Если не знать, что разговор происходит между двумя спецназовцами, в Чечне, в 94-м году, вполне можно представить эту фразу как начало классической истории в духе Толстого или Куприна: «Вы не были знакомы с графиней N такого-то уезда?» или «Я спросил графа, не служил ли он в те годы N-ском полку?» По сути, что делает Прилепин? Он помещает своих нескладных героев в общечеловеческий контекст, возвращает им право на историю и память. Этот сборник (как и предыдущий, «Грех»)—попытка создать историю из расплывчатых, разрозненных кусков 90-х годов, придать им степенность, цельность, сложить их, наконец, в единую историю страны, которая промчалась перед нами, кажется, в каком-то бессмысленном бешеном галопе. Повседневная жизнь 90-х в нашем сознании до сих пор воспринимается как некая черная дыра, как сплошной хаос. Прилепин пытается этот хаос превратить в космос, восстановить по мере сил прервавшуюся шекспировскую «связь времен». Да, были люди. В сущности, не хуже и не лучше других, но—были. Вот что важно.
Ну и, наконец, нельзя не отметить, что Прилепин овладел малопопулярным теперь жанром рассказа в совершенстве. «Совершенство»—это когда в первых двух предложениях описывается ситуация так, что уже дальше можно ничего не объяснять: «Братик пришел из тюрьмы и взялся за ум. «Мама,—говорит,—я взялся за ум. Дай пять тысяч рублей». («Пацанский рассказ»). Никчемушные люди, у которых ничего не ладится не потому что они плохие, а потому что не ладится, и все—эта тема, можно сказать, уже застолблена Прилепиным в русской литературе.

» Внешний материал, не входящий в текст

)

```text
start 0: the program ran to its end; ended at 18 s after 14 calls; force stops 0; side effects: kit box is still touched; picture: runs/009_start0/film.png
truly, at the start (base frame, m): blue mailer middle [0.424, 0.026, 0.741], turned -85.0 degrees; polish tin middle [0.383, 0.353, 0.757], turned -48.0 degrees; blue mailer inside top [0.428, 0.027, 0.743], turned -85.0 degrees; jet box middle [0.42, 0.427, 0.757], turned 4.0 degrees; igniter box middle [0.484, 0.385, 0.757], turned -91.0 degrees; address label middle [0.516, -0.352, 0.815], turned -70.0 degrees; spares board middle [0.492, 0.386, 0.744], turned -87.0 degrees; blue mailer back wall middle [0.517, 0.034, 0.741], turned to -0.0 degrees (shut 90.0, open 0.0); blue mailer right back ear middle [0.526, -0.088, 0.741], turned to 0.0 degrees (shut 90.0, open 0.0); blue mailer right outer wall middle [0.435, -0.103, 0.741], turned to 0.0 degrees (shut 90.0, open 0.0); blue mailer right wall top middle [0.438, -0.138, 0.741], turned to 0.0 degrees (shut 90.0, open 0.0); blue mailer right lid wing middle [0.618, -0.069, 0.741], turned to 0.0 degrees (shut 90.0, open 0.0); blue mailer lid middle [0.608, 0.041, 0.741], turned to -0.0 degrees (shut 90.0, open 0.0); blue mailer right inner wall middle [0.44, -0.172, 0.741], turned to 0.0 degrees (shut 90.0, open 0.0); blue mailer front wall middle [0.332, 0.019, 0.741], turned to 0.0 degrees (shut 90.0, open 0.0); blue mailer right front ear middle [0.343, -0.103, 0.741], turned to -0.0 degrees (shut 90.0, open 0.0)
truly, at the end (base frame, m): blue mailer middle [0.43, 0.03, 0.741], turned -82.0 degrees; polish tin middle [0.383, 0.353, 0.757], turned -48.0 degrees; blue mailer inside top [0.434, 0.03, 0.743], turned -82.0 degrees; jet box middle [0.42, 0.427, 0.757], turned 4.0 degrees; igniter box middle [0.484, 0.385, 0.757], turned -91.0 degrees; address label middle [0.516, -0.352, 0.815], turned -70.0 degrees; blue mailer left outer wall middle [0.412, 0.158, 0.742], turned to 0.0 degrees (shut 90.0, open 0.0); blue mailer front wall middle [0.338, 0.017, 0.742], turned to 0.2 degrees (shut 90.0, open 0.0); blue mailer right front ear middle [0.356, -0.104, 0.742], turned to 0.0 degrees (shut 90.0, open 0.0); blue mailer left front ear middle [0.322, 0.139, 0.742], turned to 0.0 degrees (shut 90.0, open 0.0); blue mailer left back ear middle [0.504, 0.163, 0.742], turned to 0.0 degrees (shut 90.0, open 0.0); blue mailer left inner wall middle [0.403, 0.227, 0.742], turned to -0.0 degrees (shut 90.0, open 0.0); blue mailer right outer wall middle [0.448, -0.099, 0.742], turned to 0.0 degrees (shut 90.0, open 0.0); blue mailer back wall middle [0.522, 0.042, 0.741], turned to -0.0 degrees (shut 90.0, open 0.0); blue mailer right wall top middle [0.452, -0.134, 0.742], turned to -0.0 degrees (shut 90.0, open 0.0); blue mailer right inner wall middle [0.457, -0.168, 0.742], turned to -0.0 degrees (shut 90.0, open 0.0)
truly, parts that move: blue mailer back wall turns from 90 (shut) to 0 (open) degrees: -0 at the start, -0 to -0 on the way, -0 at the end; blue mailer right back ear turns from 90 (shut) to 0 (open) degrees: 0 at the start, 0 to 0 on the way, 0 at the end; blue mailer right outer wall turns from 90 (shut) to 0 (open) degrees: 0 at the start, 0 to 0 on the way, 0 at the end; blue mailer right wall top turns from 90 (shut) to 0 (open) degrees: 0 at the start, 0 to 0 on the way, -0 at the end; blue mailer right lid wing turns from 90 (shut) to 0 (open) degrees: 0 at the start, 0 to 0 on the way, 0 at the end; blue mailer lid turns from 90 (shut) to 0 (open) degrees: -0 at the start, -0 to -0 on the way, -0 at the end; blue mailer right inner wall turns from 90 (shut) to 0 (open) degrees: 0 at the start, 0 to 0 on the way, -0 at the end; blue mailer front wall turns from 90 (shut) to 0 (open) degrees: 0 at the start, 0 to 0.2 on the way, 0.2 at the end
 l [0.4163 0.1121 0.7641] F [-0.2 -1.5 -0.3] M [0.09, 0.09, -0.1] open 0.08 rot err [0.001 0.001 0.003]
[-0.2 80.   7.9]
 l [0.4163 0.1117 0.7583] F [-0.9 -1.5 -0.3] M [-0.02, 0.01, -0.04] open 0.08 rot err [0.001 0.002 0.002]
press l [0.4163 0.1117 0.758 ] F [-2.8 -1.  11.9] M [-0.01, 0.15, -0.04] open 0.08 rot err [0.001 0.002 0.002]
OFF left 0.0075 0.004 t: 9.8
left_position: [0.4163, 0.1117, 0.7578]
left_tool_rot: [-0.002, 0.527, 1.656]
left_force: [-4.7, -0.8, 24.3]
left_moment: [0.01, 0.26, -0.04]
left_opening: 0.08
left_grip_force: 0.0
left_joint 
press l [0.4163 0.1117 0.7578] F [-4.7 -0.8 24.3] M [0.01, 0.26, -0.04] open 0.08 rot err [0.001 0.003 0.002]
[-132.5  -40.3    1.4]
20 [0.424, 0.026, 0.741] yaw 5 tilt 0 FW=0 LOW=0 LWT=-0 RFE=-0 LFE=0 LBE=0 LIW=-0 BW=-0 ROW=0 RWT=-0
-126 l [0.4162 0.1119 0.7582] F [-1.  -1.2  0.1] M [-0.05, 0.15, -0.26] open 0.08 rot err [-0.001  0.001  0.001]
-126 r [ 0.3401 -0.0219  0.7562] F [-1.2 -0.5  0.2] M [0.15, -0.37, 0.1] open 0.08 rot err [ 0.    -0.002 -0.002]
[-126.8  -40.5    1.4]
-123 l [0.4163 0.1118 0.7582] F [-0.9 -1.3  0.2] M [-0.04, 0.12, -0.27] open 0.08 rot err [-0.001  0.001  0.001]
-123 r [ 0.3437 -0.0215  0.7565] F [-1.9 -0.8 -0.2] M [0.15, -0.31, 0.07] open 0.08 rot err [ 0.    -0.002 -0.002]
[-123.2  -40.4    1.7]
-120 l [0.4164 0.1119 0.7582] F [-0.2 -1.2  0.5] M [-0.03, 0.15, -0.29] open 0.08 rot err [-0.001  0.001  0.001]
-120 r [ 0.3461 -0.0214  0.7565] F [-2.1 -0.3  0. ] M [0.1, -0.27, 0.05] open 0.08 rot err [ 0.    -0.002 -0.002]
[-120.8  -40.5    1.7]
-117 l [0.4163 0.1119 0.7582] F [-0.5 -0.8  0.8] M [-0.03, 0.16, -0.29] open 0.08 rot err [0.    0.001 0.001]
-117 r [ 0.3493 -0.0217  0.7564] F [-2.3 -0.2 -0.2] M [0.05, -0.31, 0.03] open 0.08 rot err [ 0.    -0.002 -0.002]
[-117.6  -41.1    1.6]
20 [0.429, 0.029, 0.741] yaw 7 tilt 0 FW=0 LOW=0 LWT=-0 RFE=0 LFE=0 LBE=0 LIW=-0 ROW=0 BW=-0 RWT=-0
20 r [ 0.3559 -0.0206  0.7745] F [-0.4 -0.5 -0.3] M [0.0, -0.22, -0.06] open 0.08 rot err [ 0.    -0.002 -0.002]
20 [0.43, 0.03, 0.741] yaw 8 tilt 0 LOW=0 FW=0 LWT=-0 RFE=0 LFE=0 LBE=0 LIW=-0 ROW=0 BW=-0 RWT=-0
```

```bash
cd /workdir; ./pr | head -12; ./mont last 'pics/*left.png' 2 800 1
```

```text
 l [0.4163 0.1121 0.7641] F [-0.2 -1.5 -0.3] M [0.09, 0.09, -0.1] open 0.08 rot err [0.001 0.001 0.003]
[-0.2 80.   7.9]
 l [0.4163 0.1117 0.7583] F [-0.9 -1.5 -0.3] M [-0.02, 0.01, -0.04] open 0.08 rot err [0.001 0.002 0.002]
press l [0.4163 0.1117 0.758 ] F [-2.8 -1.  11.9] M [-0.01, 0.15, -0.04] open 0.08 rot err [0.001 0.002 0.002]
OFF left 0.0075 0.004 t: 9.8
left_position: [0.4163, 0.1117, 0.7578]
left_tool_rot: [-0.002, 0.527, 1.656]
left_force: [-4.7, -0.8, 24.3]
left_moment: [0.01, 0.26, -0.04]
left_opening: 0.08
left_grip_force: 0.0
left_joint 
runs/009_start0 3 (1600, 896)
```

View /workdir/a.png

Заканчивает же Прилепин, как и следовало ожидать, почти по-библейски, мудрствованиями про женщин: «И так нужно относиться к женщине, будто она дочь твоя; так и звать ее: «Дочка, доченька».
Забавнее всего, что самый неудачный из всех этих удачных рассказов—тот самый, про ботинки с водкой, который на самом деле—про политику. Про жизнь Прилепин пишет несравненно лучше.